Rio de Janeiro - A produção industrial voltou a crescer em agosto (1,1%), na comparação com o mês anterior, após uma queda de 1,9% em julho. A reação foi puxada especialmente pela recuperação do poder de compra dos consumidores, causada pelo aumento do rendimento médio e pela queda nos preços da alimentação, o que elevou o consumo de bens não duráveis (alimentos, medicamentos entre outros).
  Houve aumento da produção também na comparação com agosto do ano passado (3,8%), mas o chefe da Coordenação de Indústria do IBGE, Silvio Sales, disse que já é possível antever que o terceiro trimestre vai apresentar um crescimento inferior ao registrado no segundo trimestre (2%), ante o trimestre anterior. ‘‘Há uma desaceleração em curso’’, afirmou.

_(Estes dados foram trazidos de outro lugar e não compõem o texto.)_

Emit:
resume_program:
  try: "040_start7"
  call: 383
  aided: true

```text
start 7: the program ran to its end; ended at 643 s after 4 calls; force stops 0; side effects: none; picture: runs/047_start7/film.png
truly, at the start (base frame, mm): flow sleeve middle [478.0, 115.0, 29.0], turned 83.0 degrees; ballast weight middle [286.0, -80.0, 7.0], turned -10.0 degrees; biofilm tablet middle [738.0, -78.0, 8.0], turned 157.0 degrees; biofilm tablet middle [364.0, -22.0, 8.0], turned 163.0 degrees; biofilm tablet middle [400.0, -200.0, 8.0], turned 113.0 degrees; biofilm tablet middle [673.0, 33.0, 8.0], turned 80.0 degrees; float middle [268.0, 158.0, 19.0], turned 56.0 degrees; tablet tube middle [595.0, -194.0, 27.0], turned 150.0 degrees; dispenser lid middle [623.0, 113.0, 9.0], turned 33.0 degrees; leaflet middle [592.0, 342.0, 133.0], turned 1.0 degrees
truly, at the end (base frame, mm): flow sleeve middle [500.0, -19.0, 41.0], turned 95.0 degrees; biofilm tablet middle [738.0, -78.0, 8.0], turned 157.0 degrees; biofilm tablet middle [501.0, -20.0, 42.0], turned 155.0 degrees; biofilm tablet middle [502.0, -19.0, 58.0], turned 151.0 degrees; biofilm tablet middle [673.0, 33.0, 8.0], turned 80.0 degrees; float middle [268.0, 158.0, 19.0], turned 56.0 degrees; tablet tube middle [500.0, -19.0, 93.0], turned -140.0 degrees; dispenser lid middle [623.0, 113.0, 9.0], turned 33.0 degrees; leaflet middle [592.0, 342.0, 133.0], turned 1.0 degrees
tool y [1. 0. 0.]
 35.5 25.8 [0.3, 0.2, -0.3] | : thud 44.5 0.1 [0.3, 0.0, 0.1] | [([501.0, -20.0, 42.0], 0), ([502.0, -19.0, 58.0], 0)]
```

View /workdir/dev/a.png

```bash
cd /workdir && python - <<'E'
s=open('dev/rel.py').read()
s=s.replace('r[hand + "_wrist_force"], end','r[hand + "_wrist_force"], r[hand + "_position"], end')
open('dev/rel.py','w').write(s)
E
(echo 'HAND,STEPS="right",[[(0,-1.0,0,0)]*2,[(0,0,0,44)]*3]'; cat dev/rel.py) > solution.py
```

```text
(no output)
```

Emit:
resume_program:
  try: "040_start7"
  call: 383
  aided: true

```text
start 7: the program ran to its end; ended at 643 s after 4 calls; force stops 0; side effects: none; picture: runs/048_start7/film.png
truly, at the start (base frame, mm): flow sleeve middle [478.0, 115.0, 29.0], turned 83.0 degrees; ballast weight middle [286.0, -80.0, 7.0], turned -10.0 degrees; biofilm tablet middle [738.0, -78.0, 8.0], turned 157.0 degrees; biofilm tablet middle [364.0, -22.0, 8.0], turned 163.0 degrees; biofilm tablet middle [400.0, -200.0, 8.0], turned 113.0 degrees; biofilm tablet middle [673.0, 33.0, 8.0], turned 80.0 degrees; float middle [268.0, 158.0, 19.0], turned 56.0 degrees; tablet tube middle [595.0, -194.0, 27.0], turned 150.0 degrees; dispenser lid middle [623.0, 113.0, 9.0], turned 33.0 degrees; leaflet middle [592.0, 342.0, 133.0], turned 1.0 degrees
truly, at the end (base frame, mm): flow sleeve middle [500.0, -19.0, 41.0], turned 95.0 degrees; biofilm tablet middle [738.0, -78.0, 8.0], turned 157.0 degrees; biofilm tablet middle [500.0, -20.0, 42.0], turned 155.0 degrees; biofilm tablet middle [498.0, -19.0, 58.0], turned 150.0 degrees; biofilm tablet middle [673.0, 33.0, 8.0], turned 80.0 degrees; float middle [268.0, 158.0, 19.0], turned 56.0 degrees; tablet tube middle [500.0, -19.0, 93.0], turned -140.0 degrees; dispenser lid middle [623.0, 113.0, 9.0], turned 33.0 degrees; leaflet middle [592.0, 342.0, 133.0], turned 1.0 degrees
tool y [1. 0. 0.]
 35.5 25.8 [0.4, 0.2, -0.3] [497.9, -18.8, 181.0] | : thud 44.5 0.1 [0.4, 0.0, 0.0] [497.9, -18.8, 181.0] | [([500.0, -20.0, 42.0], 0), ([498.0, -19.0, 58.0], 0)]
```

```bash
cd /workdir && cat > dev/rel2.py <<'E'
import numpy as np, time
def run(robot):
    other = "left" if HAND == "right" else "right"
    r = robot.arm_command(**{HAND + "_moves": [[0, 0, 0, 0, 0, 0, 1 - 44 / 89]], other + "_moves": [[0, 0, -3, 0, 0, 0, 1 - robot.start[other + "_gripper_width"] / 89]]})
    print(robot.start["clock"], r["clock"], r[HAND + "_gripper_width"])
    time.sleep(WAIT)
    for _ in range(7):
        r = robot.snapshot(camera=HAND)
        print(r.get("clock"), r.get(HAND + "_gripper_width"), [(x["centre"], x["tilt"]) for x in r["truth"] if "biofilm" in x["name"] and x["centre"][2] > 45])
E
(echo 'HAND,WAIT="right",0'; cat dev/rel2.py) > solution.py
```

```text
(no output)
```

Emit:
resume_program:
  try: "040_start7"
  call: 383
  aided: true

  Segundo Sales, os dados de dois terços do terceiro trimestre, referentes a julho e agosto, mostram um crescimento de 0,3% ante o total do segundo trimestre, indicandi a tendência de menor ritmo de expansão industrial.
  Julio Sérgio Gomes de Almeida, diretor-executivo do Instituto de Estudos para o Desenvolvimento Industrial (Iedi), disse que ‘‘está bem claro’’ que a produção do terceiro trimestre vai esfriar em relação ao segundo. Ele destacou também que o contraste entre a queda nas vendas apontada pela Confederação Nacional da Indústria (CNI) em agosto ante julho (-1,08%) - segundo dados divulgados na quarta-feira - e o aumento da produção apurado pelo IBGE no período pode indicar acúmulo de estoques.
  Na avaliação do economista do Iedi, o aumento dos estoques pode ser proposital para as vendas do final do ano, mas também indesejados. ‘‘Se não for de propósito (os estoques), é um mau sinal para os próximos resultados da indústria’’, disse. Para ele, os dados recentes da indústria mostram uma oscilação forte do desempenho porque o setor ‘‘ainda não encontrou o caminho do crescimento’’.
  Renda - Para Sales, os dados de agosto confirmaram que, além dos efeitos das exportações e do aumento do crédito que garantiram a expansão da produção industrial nos últimos meses, há agora uma maior influência da recuperação do poder de compra dos consumidores sobre a atividade. Segundo ele, há uma ‘‘importância expressiva’’ do mercado interno nos resultados da produção industrial de agosto.
  Prova disso, segundo ele, é que os bens de consumo não-duráveis, que dependem basicamente da renda e do mercado doméstico, puxaram o crescimento do setor em agosto ante julho. Para Sales, isso confirma uma mudança na composição da expansão da indústria. ‘‘A composição tem sido diferente. Noo ano passado, o crescimento foi puxado por investimentos (bens de capital) e bens de consumo duráveis. Agora, pelos bens de consumo em geral (duráveis e não duráveis)’’, disse.
  Ele acrescentou que, ‘‘para além das exportações e do crédito, há indicadores de massa salarial mais favoráveis e desaceleração de preços, especialmente dos alimentos, e esses fatores beneficiam os não duráveis’’. Para Gomes de Almeida, os dados de agosto mostram que ‘‘o mercado doméstico cresceu bem, mas não há certeza se é um espasmo ou tendência’’.
 
 Investimentos - A pesquisa industrial mostrou que a produção de bens de capital, que ilustra como estão os investimentos em máquinas e equipamentos, reverteu em agosto as quedas apresentadas em julho, com crescimento ante mês anterior (3,1%) e em relação a agosto do ano passado (3%). Os dados abertos de bens de capital, comparativos a agosto de 2004, mostraram uma pequena redução nas máquinas para fins industriais (-0,7%), que sinalizam os investimentos realizados na própria indústria, para modernização ou ampliação de capacidade.